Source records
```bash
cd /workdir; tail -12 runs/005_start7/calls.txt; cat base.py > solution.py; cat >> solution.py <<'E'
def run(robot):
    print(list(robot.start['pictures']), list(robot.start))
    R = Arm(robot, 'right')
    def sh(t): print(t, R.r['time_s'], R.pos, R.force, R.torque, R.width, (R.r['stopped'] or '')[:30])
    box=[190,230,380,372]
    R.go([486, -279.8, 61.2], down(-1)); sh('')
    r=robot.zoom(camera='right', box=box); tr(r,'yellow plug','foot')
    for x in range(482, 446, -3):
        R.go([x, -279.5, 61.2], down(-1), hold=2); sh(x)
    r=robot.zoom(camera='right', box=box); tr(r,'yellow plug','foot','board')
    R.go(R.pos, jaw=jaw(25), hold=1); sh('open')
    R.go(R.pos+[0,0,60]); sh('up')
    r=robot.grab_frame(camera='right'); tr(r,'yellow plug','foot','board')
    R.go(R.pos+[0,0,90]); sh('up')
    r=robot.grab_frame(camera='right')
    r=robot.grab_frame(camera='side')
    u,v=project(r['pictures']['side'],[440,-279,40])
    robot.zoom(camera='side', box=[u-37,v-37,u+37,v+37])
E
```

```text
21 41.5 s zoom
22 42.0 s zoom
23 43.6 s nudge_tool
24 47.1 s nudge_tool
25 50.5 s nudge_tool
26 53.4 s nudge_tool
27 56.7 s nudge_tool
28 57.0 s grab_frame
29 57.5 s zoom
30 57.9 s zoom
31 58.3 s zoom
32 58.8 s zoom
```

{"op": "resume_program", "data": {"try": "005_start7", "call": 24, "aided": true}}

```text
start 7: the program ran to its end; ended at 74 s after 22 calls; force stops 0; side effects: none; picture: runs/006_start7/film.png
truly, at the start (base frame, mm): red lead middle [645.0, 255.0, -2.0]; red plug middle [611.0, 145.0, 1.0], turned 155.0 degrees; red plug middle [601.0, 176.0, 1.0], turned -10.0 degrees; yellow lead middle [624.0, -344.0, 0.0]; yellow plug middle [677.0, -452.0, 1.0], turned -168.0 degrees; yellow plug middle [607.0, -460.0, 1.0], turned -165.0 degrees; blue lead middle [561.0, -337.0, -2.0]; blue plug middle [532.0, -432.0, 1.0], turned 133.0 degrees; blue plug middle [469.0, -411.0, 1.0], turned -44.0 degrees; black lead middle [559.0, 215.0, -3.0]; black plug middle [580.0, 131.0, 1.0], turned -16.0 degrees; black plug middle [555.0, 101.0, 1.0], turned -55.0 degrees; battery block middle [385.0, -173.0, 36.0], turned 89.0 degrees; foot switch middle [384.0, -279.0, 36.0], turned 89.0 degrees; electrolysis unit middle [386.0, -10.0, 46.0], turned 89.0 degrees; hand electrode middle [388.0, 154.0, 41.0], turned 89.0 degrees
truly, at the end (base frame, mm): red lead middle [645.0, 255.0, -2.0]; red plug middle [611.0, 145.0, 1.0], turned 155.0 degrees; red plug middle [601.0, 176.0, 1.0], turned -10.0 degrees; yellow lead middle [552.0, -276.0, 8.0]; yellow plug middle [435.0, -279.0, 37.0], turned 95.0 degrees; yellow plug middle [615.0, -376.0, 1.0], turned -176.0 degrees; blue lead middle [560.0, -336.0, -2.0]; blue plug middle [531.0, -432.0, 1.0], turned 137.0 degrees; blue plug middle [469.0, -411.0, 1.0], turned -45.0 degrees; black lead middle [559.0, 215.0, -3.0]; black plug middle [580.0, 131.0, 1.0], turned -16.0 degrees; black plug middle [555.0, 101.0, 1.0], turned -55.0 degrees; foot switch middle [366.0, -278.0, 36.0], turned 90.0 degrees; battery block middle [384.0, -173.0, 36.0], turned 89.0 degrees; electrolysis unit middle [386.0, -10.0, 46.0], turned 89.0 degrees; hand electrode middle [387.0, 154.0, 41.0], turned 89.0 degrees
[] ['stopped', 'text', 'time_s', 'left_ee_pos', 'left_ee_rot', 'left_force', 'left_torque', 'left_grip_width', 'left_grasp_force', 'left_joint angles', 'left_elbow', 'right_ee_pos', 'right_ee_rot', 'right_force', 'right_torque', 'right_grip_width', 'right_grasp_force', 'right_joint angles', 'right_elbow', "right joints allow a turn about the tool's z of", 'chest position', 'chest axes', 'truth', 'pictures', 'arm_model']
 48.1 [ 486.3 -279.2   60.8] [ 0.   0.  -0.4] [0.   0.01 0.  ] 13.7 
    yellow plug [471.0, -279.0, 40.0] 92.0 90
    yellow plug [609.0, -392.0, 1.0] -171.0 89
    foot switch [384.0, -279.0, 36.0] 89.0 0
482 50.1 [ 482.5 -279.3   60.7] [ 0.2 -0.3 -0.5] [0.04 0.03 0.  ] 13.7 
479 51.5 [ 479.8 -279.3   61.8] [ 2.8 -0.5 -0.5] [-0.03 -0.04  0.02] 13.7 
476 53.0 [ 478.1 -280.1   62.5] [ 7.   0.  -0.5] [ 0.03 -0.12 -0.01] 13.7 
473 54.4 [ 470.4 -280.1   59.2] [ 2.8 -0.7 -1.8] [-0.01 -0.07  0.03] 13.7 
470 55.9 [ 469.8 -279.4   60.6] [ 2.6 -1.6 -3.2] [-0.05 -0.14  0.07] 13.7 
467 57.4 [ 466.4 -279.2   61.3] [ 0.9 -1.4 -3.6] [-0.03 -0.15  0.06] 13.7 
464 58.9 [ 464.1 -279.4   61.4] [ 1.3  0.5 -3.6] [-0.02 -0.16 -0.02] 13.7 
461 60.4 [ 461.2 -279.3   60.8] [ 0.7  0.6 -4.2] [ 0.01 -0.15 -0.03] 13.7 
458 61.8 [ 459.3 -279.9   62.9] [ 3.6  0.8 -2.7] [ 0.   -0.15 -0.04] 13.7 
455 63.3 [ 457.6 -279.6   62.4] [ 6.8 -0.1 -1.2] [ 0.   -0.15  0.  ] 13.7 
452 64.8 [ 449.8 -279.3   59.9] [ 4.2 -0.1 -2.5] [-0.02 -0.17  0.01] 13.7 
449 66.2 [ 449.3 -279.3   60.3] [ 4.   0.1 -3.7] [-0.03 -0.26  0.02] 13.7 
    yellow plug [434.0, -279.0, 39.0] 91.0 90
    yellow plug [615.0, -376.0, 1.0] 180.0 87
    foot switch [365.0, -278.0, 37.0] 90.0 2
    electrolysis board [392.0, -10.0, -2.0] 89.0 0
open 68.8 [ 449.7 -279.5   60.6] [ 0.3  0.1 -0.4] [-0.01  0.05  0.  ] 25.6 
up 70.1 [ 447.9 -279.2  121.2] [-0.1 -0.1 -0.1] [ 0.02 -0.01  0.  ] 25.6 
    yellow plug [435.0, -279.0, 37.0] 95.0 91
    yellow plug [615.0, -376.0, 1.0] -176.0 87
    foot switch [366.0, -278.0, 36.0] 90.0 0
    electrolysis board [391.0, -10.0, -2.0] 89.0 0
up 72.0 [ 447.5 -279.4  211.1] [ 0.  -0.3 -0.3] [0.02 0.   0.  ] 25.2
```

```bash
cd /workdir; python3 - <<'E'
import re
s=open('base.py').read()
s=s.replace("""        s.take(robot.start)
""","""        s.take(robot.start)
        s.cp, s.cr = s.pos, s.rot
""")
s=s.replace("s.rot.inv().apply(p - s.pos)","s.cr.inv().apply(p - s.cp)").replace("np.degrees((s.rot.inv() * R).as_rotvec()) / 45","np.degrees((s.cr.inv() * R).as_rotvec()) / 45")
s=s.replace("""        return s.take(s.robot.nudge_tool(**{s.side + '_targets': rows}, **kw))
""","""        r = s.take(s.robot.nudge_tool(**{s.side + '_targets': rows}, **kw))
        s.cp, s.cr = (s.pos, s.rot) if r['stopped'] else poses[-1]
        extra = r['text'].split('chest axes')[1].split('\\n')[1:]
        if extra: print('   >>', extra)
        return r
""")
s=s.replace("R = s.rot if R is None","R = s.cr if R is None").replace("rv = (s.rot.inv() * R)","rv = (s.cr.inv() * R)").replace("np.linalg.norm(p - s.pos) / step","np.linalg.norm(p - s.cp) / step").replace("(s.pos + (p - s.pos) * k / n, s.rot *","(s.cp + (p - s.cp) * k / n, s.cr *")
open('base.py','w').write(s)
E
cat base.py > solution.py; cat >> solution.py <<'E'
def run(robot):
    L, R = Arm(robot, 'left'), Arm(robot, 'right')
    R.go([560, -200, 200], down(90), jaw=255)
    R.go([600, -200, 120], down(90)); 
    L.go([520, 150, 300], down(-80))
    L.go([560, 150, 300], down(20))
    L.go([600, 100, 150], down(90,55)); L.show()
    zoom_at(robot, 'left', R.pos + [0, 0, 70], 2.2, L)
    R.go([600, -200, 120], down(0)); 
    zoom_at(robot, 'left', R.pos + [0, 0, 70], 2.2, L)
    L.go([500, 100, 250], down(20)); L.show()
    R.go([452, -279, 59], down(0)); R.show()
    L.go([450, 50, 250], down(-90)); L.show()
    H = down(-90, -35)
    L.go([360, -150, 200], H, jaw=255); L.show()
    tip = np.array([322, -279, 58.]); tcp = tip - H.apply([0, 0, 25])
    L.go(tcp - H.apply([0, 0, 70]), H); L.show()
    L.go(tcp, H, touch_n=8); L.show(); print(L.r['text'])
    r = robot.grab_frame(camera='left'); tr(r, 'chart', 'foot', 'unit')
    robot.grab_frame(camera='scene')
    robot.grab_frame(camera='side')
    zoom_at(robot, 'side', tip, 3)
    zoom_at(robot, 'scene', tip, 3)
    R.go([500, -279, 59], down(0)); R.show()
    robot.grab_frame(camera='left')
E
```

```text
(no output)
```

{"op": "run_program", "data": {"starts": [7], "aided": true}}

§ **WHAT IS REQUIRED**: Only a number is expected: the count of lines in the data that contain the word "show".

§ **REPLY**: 8